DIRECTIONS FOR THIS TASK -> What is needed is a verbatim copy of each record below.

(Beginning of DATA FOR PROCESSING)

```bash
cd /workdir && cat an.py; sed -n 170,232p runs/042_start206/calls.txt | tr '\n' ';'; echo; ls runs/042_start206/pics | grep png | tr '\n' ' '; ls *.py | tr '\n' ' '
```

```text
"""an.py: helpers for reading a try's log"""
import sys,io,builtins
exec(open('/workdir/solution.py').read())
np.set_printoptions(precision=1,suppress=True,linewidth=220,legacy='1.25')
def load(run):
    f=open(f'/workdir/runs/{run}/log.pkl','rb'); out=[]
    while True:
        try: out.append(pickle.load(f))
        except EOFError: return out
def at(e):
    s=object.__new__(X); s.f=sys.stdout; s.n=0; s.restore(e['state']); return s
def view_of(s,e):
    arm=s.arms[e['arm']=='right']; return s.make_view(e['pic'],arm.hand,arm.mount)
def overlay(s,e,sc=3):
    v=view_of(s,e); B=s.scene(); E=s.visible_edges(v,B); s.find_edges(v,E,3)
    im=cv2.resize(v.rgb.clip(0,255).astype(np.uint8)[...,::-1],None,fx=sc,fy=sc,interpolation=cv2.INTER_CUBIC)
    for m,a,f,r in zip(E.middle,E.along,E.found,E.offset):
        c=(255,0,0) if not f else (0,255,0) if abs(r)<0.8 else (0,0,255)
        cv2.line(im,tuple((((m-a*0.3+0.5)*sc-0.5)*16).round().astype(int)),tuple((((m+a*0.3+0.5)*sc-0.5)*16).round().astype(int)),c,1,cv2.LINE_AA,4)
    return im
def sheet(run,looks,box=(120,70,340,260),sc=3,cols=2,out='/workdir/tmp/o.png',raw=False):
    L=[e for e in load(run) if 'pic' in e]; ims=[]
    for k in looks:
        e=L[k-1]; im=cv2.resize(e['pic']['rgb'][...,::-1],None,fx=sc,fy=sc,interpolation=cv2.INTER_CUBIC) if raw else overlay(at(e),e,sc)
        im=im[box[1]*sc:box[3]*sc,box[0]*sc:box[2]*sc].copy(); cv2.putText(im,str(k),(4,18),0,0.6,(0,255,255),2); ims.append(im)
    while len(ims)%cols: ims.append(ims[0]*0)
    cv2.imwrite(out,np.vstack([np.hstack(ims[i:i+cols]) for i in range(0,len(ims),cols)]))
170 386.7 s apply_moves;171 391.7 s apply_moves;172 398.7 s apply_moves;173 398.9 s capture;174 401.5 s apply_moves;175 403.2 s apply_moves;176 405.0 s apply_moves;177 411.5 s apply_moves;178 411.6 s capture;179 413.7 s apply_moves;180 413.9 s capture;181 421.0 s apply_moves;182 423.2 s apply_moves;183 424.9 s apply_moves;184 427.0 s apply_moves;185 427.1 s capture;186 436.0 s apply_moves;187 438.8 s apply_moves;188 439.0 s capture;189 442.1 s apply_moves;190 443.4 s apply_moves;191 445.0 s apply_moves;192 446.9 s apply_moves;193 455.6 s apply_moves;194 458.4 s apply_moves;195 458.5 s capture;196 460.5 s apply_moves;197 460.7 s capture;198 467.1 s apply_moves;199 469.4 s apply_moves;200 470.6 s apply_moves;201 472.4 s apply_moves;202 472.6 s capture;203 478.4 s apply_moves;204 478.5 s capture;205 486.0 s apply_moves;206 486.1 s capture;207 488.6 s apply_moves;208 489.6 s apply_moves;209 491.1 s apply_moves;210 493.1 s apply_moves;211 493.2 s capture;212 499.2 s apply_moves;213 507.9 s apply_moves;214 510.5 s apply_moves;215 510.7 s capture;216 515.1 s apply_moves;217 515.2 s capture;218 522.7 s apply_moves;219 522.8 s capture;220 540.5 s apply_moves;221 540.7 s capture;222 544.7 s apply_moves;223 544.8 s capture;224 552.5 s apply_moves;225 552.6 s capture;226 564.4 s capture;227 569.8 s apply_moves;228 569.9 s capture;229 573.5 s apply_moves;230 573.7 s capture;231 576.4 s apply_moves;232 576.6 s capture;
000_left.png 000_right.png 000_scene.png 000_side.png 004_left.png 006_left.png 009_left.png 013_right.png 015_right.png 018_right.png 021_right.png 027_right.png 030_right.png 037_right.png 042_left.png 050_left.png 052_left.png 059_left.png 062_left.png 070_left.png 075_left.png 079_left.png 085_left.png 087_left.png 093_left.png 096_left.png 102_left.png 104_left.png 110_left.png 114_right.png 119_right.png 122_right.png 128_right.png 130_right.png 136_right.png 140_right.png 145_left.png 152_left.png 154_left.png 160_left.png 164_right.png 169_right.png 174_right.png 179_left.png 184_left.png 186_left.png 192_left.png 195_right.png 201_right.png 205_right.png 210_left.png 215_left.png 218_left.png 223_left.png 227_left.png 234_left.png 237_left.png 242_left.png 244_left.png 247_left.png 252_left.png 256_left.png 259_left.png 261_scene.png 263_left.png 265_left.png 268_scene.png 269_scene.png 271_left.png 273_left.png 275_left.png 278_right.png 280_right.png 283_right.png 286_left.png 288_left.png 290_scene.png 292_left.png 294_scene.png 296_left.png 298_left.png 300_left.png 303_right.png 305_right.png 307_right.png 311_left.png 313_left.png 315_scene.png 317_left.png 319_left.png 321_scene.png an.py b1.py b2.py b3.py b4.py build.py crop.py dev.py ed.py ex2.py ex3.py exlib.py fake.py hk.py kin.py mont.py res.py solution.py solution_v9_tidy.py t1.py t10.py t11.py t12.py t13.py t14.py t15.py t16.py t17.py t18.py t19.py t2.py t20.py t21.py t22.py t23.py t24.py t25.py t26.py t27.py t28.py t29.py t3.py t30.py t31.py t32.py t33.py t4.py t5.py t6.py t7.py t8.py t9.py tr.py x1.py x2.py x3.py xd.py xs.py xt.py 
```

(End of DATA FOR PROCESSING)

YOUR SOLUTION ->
```bash
cd /workdir && cat an.py; sed -n 170,232p runs/042_start206/calls.txt | tr '\n' ';'; echo; ls runs/042_start206/pics | grep png | tr '\n' ' '; ls *.py | tr '\n' ' '
```

```text
"""an.py: helpers for reading a try's log"""
import sys,io,builtins
exec(open('/workdir/solution.py').read())
np.set_printoptions(precision=1,suppress=True,linewidth=220,legacy='1.25')
def load(run):
    f=open(f'/workdir/runs/{run}/log.pkl','rb'); out=[]
    while True:
        try: out.append(pickle.load(f))
        except EOFError: return out
def at(e):
    s=object.__new__(X); s.f=sys.stdout; s.n=0; s.restore(e['state']); return s
def view_of(s,e):
    arm=s.arms[e['arm']=='right']; return s.make_view(e['pic'],arm.hand,arm.mount)
def overlay(s,e,sc=3):
    v=view_of(s,e); B=s.scene(); E=s.visible_edges(v,B); s.find_edges(v,E,3)
    im=cv2.resize(v.rgb.clip(0,255).astype(np.uint8)[...,::-1],None,fx=sc,fy=sc,interpolation=cv2.INTER_CUBIC)
    for m,a,f,r in zip(E.middle,E.along,E.found,E.offset):
        c=(255,0,0) if not f else (0,255,0) if abs(r)<0.8 else (0,0,255)
        cv2.line(im,tuple((((m-a*0.3+0.5)*sc-0.5)*16).round().astype(int)),tuple((((m+a*0.3+0.5)*sc-0.5)*16).round().astype(int)),c,1,cv2.LINE_AA,4)
    return im
def sheet(run,looks,box=(120,70,340,260),sc=3,cols=2,out='/workdir/tmp/o.png',raw=False):
    L=[e for e in load(run) if 'pic' in e]; ims=[]
    for k in looks:
        e=L[k-1]; im=cv2.resize(e['pic']['rgb'][...,::-1],None,fx=sc,fy=sc,interpolation=cv2.INTER_CUBIC) if raw else overlay(at(e),e,sc)
        im=im[box[1]*sc:box[3]*sc,box[0]*sc:box[2]*sc].copy(); cv2.putText(im,str(k),(4,18),0,0.6,(0,255,255),2); ims.append(im)
    while len(ims)%cols: ims.append(ims[0]*0)
    cv2.imwrite(out,np.vstack([np.hstack(ims[i:i+cols]) for i in range(0,len(ims),cols)]))
170 386.7 s apply_moves;171 391.7 s apply_moves;172 398.7 s apply_moves;173 398.9 s capture;174 401.5 s apply_moves;175 403.2 s apply_moves;176 405.0 s apply_moves;177 411.5 s apply_moves;178 411.6 s capture;179 413.7 s apply_moves;180 413.9 s capture;181 421.0 s apply_moves;182 423.2 s apply_moves;183 424.9 s apply_moves;184 427.0 s apply_moves;185 427.1 s capture;186 436.0 s apply_moves;187 438.8 s apply_moves;188 439.0 s capture;189 442.1 s apply_moves;190 443.4 s apply_moves;191 445.0 s apply_moves;192 446.9 s apply_moves;193 455.6 s apply_moves;194 458.4 s apply_moves;195 458.5 s capture;196 460.5 s apply_moves;197 460.7 s capture;198 467.1 s apply_moves;199 469.4 s apply_moves;200 470.6 s apply_moves;201 472.4 s apply_moves;202 472.6 s capture;203 478.4 s apply_moves;204 478.5 s capture;205 486.0 s apply_moves;206 486.1 s capture;207 488.6 s apply_moves;208 489.6 s apply_moves;209 491.1 s apply_moves;210 493.1 s apply_moves;211 493.2 s capture;212 499.2 s apply_moves;213 507.9 s apply_moves;214 510.5 s apply_moves;215 510.7 s capture;216 515.1 s apply_moves;217 515.2 s capture;218 522.7 s apply_moves;219 522.8 s capture;220 540.5 s apply_moves;221 540.7 s capture;222 544.7 s apply_moves;223 544.8 s capture;224 552.5 s apply_moves;225 552.6 s capture;226 564.4 s capture;227 569.8 s apply_moves;228 569.9 s capture;229 573.5 s apply_moves;230 573.7 s capture;231 576.4 s apply_moves;232 576.6 s capture;
000_left.png 000_right.png 000_scene.png 000_side.png 004_left.png 006_left.png 009_left.png 013_right.png 015_right.png 018_right.png 021_right.png 027_right.png 030_right.png 037_right.png 042_left.png 050_left.png 052_left.png 059_left.png 062_left.png 070_left.png 075_left.png 079_left.png 085_left.png 087_left.png 093_left.png 096_left.png 102_left.png 104_left.png 110_left.png 114_right.png 119_right.png 122_right.png 128_right.png 130_right.png 136_right.png 140_right.png 145_left.png 152_left.png 154_left.png 160_left.png 164_right.png 169_right.png 174_right.png 179_left.png 184_left.png 186_left.png 192_left.png 195_right.png 201_right.png 205_right.png 210_left.png 215_left.png 218_left.png 223_left.png 227_left.png 234_left.png 237_left.png 242_left.png 244_left.png 247_left.png 252_left.png 256_left.png 259_left.png 261_scene.png 263_left.png 265_left.png 268_scene.png 269_scene.png 271_left.png 273_left.png 275_left.png 278_right.png 280_right.png 283_right.png 286_left.png 288_left.png 290_scene.png 292_left.png 294_scene.png 296_left.png 298_left.png 300_left.png 303_right.png 305_right.png 307_right.png 311_left.png 313_left.png 315_scene.png 317_left.png 319_left.png 321_scene.png an.py b1.py b2.py b3.py b4.py build.py crop.py dev.py ed.py ex2.py ex3.py exlib.py fake.py hk.py kin.py mont.py res.py solution.py solution_v9_tidy.py t1.py t10.py t11.py t12.py t13.py t14.py t15.py t16.py t17.py t18.py t19.py t2.py t20.py t21.py t22.py t23.py t24.py t25.py t26.py t27.py t28.py t29.py t3.py t30.py t31.py t32.py t33.py t4.py t5.py t6.py t7.py t8.py t9.py tr.py x1.py x2.py x3.py xd.py xs.py xt.py 
```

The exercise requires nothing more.